Fluid Mechanics Seminar: Ali Roustaei

  • Date: 03/17/2016
  • Time: 16:30
Ali Roustaei, University of British Columbia

University of British Columbia


Yield stress flows through non-uniform geometries: applications to oil/gas industry


We study a set of yield stress fluid flows in channels with geometric non-uniformities, motivated by theoretical aspects and industrial applications. Methodology is primarily computational and we try to analytically investigate as much as possible. Theoretical interest arises from the self-selection phenomenon, meaning that the original flow geometry is modified by the fluid itself. This occurs due to yield stress and is accomplished via stagnant zones of the fluid attached to the boundary of original geometry. Industrial motivations stem from oil/gas well construction operations: primary and squeeze cementing and hydraulic fracturing. In all we have drilling mud, cement or a gelled fluid which exhibit yield stress. Specifically, we model a washout along the well as a non-uniform channel and extensively study flows through it.

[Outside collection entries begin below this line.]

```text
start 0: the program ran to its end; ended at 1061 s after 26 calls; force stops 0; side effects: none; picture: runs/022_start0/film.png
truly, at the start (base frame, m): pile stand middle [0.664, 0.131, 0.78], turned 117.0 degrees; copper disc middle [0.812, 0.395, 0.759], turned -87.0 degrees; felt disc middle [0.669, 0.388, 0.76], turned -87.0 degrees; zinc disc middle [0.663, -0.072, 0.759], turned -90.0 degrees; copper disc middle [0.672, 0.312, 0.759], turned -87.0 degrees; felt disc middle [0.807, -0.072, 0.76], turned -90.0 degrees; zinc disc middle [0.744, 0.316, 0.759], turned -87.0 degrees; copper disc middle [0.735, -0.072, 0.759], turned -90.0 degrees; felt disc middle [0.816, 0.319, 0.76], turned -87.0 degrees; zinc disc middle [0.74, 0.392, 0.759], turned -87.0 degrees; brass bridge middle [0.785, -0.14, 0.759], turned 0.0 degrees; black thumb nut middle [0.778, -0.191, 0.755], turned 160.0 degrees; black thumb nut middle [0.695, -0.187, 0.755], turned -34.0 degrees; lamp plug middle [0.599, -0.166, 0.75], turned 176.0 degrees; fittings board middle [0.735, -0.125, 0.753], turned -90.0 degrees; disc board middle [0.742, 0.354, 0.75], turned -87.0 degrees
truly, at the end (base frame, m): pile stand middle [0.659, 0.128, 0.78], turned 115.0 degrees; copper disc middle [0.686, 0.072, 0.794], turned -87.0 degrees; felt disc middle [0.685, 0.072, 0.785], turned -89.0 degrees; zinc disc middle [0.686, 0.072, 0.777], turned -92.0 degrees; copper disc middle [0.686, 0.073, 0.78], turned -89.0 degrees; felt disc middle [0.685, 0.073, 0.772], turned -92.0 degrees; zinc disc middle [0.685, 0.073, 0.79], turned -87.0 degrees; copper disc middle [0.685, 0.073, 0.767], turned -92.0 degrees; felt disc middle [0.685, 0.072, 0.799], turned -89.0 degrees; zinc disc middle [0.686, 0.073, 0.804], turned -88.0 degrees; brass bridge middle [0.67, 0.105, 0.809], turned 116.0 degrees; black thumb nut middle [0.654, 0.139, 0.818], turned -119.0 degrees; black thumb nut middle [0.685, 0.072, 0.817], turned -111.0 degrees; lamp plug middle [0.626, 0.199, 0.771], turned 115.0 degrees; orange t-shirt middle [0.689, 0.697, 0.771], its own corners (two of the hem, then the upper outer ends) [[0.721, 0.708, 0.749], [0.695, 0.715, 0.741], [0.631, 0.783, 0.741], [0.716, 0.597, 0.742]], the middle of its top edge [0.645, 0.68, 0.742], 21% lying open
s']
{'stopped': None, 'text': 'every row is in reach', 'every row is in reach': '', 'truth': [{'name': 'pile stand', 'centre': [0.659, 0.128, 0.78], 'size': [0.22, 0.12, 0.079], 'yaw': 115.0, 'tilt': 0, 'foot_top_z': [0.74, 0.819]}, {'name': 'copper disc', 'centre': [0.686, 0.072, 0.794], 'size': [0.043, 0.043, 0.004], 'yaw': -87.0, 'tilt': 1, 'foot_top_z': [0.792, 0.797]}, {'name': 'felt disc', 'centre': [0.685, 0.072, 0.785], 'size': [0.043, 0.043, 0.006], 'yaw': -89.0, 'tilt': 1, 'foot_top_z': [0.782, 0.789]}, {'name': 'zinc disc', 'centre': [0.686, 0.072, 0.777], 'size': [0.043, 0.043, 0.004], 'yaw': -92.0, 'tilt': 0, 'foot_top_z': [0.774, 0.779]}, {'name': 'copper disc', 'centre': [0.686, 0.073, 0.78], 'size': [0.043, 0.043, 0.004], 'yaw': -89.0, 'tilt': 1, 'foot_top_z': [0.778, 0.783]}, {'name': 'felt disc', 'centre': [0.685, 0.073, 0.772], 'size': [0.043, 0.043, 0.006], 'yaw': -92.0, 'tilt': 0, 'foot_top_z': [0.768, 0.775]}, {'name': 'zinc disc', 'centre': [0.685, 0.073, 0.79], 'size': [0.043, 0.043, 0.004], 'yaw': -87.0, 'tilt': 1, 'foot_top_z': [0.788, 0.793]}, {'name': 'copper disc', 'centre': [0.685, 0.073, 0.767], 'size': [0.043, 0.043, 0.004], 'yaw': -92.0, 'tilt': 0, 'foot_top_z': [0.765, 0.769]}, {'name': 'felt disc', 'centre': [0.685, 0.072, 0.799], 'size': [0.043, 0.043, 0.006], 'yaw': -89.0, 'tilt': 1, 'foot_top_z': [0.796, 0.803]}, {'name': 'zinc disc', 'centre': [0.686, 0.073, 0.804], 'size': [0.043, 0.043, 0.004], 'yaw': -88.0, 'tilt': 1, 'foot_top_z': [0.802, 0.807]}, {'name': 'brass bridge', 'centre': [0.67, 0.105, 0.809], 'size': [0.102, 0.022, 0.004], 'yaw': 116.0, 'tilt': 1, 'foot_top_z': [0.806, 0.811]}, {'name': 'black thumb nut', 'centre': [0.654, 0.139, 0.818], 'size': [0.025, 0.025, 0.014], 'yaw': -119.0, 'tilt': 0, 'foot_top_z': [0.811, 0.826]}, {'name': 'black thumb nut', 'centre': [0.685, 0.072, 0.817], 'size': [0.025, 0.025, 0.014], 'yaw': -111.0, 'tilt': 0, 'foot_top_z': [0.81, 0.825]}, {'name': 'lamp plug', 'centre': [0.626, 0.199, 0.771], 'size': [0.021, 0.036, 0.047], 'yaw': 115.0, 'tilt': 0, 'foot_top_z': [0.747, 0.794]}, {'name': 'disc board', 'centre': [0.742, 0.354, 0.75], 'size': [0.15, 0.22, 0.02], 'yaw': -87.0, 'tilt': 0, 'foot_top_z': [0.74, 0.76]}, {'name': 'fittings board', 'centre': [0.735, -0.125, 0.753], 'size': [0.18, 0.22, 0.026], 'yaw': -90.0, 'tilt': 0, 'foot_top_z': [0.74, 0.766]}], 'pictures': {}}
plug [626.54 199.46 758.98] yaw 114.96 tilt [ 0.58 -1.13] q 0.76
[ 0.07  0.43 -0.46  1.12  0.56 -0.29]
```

This is an enlarged segment of the well where the wellbore is washed out or collapsed. The main industrial concern is the residual mud left in the washout after primary cementing which weakens the hydraulic sealing function of the cement. Self-selection has been analytically studied for duct flows [1,2], and not much in 2D flows. Chapter 2 is a study of self-selection in wavy walled channels as a model for smooth non-uniform channels. We find similar results to [1,2], however a complete understanding eludes us. Then we looks at the flow of Bingham fluid in fractures. We study the limits of validity of Darcy approach first and then focus at the minimal pressure drop required to mobilize the fluid in fracture. We demonstrate knowing self-selection properties can greatly improve approximations here. We also do a step by step investigation of the flows in washout, from Stokes to inertial and finally displacement flow. First we show self-selection in Stokes flow of washout and use it to estimate the residual fluid in the washout. Then we study the effects of inertia on it in, illustrating only finite amount of inertia would help in better displacement of the mud which is counter intuitive. Finally we show some preliminary study of the displacement flow and we report some interesting observations.


[1] P. Mosolov and V. Miasnikov. Variational methods in the theory of the fluidity of a viscous-plastic medium. Journal of Applied Mathematics and Mechanics, 29(3):545577, Jan 1965.

[2] P. Mosolov and V. Miasnikov. On stagnant flow regions of a viscous-plastic medium in pipes. Journal of Applied Mathematics and Mechanics, 30(4):841854, Jan 1966



Bio: Ali Roustaei is a PhD candidate in the Department of Mechanical Engineering. He started his PhD in Jan 2011 and will be defending his thesis in early April. He holds a batchelor and master of mechanical engineering from sharif university of technology, Iran.

Other Information: 

Location: ESB 2012
Please note change in time, lecture begins at 4:30pm.